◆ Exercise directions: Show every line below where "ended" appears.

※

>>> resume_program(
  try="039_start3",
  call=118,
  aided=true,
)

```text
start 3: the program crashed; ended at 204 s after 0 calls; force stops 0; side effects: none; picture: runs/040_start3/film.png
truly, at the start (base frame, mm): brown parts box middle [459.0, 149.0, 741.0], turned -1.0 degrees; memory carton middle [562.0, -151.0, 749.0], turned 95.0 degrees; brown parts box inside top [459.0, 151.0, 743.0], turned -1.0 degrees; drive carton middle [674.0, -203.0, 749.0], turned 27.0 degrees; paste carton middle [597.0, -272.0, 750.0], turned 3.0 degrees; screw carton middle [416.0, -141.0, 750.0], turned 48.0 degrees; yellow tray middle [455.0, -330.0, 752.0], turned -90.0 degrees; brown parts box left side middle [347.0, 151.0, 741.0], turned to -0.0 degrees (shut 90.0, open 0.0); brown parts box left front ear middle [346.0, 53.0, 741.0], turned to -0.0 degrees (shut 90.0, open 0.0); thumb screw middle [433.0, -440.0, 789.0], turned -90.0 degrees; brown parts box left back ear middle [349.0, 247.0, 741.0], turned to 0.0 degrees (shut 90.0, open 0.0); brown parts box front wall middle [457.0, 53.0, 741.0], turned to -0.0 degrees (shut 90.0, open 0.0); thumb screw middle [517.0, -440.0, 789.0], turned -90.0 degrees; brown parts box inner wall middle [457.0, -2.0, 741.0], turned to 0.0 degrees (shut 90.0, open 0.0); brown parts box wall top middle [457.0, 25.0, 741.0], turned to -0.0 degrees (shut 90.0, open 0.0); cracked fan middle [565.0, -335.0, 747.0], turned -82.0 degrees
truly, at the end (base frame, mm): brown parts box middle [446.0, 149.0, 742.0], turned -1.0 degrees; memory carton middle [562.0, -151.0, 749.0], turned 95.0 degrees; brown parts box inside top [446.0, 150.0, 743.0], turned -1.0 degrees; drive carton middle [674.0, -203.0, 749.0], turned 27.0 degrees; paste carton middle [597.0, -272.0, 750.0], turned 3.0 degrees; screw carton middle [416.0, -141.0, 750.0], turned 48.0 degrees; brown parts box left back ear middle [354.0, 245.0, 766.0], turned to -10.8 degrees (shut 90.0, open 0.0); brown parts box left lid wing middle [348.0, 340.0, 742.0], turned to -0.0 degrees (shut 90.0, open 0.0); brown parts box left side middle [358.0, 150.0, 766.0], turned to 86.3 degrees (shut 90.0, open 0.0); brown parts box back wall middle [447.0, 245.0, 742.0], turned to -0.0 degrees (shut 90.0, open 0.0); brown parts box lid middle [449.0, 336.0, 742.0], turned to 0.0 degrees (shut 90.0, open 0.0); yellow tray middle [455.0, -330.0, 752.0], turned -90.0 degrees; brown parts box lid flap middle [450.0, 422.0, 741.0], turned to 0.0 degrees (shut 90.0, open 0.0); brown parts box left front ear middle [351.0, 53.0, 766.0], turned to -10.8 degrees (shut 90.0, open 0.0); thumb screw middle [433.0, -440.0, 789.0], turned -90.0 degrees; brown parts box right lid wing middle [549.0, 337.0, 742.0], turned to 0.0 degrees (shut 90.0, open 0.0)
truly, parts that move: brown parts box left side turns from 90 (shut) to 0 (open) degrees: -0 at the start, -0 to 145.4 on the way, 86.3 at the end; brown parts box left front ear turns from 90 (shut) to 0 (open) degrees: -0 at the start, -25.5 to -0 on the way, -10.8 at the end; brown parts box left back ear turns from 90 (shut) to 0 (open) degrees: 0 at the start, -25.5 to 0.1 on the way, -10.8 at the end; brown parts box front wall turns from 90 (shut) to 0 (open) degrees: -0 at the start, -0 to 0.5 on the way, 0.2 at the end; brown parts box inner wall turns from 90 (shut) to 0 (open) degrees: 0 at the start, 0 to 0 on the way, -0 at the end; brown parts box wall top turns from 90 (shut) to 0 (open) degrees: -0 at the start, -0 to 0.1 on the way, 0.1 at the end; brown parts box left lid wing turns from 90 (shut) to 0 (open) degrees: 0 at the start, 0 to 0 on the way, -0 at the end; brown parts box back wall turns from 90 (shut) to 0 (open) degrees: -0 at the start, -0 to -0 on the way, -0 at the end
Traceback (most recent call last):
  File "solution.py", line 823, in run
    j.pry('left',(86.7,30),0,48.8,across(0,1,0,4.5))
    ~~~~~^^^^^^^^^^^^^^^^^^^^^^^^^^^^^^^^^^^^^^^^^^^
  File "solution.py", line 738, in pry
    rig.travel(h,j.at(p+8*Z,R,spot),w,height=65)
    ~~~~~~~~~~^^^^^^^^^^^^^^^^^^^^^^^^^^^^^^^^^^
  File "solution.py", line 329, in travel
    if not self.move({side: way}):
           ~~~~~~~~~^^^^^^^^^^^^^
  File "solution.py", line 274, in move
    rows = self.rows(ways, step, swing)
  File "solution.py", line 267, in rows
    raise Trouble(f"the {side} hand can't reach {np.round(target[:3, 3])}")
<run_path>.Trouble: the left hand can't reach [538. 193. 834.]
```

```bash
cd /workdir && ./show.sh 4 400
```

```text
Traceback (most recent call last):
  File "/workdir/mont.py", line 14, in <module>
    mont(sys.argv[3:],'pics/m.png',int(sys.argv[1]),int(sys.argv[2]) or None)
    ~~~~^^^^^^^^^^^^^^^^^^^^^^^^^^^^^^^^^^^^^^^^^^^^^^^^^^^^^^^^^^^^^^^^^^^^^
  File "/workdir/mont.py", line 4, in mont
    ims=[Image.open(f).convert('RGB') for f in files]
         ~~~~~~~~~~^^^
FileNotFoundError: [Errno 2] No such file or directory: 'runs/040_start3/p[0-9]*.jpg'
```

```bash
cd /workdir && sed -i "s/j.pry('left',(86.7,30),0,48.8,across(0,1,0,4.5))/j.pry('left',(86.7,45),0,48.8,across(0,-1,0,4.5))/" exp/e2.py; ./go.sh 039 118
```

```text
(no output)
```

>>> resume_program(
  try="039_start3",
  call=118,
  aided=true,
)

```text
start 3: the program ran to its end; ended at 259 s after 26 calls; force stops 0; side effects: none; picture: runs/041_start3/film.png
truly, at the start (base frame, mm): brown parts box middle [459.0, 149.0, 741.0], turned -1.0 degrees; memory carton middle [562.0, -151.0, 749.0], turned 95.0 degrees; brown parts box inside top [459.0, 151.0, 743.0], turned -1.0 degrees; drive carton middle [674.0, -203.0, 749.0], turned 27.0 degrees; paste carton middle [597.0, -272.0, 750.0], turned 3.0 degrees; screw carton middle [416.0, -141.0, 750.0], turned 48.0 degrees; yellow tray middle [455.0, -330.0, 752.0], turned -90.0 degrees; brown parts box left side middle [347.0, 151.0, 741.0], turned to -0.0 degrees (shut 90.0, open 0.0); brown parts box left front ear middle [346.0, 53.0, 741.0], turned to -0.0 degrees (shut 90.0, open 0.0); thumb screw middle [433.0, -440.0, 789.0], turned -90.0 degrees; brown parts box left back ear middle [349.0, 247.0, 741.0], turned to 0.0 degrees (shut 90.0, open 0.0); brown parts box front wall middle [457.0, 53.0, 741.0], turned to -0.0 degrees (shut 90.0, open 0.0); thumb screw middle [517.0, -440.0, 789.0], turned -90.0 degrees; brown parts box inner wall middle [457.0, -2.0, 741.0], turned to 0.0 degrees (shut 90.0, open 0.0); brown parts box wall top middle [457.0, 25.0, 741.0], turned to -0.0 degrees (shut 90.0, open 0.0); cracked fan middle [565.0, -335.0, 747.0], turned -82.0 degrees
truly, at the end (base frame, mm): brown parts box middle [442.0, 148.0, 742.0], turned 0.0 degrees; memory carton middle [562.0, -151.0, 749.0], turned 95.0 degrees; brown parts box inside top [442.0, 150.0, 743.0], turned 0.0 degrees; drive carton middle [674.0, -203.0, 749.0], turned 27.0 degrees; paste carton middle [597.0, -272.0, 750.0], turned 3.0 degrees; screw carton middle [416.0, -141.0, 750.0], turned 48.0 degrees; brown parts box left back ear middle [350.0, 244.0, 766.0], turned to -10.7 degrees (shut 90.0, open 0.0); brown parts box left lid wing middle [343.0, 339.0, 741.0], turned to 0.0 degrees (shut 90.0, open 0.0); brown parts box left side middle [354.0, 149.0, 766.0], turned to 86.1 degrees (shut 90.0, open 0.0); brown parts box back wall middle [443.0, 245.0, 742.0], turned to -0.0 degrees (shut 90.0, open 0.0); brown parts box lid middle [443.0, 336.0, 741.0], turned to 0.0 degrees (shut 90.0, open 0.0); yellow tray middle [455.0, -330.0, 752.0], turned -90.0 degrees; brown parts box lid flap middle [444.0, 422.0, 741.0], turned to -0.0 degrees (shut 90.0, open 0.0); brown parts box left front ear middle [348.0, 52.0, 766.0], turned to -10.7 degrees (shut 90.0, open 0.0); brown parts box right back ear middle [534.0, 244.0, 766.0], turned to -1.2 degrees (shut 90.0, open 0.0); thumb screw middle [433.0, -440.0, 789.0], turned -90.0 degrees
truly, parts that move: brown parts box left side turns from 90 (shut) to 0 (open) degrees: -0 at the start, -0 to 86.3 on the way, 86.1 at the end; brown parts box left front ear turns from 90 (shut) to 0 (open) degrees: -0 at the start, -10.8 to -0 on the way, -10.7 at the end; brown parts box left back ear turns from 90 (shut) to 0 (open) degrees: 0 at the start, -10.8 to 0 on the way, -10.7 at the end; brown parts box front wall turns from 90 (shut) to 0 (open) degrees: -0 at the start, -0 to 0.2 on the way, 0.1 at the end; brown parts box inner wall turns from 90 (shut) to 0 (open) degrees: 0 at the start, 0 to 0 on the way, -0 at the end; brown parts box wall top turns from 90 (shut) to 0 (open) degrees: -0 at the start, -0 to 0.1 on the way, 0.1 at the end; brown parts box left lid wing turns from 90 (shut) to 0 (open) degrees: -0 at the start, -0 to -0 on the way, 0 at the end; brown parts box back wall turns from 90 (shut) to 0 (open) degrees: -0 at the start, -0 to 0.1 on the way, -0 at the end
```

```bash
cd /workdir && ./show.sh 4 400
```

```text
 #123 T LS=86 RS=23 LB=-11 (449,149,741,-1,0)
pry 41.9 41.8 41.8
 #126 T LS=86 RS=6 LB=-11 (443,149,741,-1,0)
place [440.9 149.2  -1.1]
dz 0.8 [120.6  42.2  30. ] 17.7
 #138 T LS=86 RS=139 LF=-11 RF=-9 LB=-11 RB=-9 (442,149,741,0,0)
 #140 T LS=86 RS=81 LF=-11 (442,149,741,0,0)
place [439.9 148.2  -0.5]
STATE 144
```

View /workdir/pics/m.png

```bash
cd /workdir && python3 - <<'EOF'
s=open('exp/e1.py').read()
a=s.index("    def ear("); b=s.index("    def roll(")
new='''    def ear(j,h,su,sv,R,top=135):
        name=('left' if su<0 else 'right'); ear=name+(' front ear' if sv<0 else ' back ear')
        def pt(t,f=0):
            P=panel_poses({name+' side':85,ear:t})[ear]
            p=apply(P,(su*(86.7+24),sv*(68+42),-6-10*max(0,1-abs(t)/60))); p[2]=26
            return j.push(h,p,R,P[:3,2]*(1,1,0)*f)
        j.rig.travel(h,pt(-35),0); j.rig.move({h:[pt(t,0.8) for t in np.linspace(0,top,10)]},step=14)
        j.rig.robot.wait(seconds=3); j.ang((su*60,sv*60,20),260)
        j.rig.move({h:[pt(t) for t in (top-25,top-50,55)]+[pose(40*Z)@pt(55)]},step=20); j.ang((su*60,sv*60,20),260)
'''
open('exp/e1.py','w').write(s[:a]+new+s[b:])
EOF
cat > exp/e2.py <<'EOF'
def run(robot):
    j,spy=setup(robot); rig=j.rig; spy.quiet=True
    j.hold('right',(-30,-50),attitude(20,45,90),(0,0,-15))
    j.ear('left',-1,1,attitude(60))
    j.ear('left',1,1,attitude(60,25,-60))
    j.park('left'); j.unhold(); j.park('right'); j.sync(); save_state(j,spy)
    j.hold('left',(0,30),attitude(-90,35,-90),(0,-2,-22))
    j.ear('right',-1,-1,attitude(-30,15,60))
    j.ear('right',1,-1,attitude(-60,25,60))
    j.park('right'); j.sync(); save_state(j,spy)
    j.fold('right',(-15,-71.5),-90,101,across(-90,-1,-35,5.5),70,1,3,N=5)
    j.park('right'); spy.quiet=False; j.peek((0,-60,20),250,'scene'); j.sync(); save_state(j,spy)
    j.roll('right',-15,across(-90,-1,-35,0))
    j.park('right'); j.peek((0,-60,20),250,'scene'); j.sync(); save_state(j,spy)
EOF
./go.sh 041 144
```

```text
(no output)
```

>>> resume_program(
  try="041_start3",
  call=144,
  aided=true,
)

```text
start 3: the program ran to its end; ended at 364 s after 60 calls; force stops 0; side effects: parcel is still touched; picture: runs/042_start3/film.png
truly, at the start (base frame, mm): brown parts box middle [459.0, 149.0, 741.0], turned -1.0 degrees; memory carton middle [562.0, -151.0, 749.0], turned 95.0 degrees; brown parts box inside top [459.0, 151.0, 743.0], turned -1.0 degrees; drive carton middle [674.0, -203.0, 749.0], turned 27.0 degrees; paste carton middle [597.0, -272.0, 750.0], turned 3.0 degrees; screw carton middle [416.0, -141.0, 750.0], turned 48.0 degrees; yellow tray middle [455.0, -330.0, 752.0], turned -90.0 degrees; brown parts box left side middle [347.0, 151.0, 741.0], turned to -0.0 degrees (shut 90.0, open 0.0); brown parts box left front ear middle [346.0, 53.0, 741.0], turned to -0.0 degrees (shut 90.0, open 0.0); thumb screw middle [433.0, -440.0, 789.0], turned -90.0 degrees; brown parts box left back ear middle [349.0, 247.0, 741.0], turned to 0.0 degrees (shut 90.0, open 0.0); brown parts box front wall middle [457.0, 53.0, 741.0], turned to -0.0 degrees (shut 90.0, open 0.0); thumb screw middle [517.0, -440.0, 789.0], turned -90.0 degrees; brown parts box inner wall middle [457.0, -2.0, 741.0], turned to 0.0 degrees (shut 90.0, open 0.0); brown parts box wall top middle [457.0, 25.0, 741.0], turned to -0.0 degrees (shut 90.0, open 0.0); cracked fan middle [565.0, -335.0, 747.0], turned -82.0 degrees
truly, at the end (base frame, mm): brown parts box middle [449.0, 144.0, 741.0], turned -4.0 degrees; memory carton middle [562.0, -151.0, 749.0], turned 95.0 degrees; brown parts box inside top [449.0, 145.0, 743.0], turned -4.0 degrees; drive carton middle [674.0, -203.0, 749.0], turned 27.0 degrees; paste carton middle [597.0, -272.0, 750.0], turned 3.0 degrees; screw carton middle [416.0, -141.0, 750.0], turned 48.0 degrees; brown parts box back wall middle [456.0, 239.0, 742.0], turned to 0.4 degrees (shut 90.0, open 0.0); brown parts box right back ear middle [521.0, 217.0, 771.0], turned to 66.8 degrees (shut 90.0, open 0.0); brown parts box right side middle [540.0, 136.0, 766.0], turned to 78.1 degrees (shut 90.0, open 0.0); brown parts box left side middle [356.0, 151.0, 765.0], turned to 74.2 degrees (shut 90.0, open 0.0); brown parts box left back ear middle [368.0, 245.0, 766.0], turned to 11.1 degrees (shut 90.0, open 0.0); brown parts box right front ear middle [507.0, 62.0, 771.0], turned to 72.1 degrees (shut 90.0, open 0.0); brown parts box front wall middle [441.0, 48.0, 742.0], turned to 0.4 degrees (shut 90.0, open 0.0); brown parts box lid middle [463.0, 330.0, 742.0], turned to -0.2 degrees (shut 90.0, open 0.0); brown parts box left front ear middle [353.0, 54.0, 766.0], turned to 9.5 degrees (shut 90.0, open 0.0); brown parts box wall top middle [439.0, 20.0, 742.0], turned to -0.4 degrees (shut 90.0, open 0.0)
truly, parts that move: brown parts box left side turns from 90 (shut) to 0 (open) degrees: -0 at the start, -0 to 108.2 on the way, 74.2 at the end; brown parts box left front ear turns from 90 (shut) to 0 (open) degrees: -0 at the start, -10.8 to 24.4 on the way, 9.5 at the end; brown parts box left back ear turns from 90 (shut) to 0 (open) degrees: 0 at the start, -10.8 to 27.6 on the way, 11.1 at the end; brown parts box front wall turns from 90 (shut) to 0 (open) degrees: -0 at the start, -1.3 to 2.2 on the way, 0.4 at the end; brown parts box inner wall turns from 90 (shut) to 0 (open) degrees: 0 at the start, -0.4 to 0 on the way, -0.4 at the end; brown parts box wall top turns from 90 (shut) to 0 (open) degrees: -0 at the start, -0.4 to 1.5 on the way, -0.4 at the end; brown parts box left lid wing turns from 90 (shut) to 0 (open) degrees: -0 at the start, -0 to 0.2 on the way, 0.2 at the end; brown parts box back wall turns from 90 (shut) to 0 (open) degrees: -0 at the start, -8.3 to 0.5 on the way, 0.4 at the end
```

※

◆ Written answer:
start 3: the program crashed; ended at 204 s after 0 calls; force stops 0; side effects: none; picture: runs/040_start3/film.png
start 3: the program ran to its end; ended at 259 s after 26 calls; force stops 0; side effects: none; picture: runs/041_start3/film.png
start 3: the program ran to its end; ended at 364 s after 60 calls; force stops 0; side effects: parcel is still touched; picture: runs/042_start3/film.png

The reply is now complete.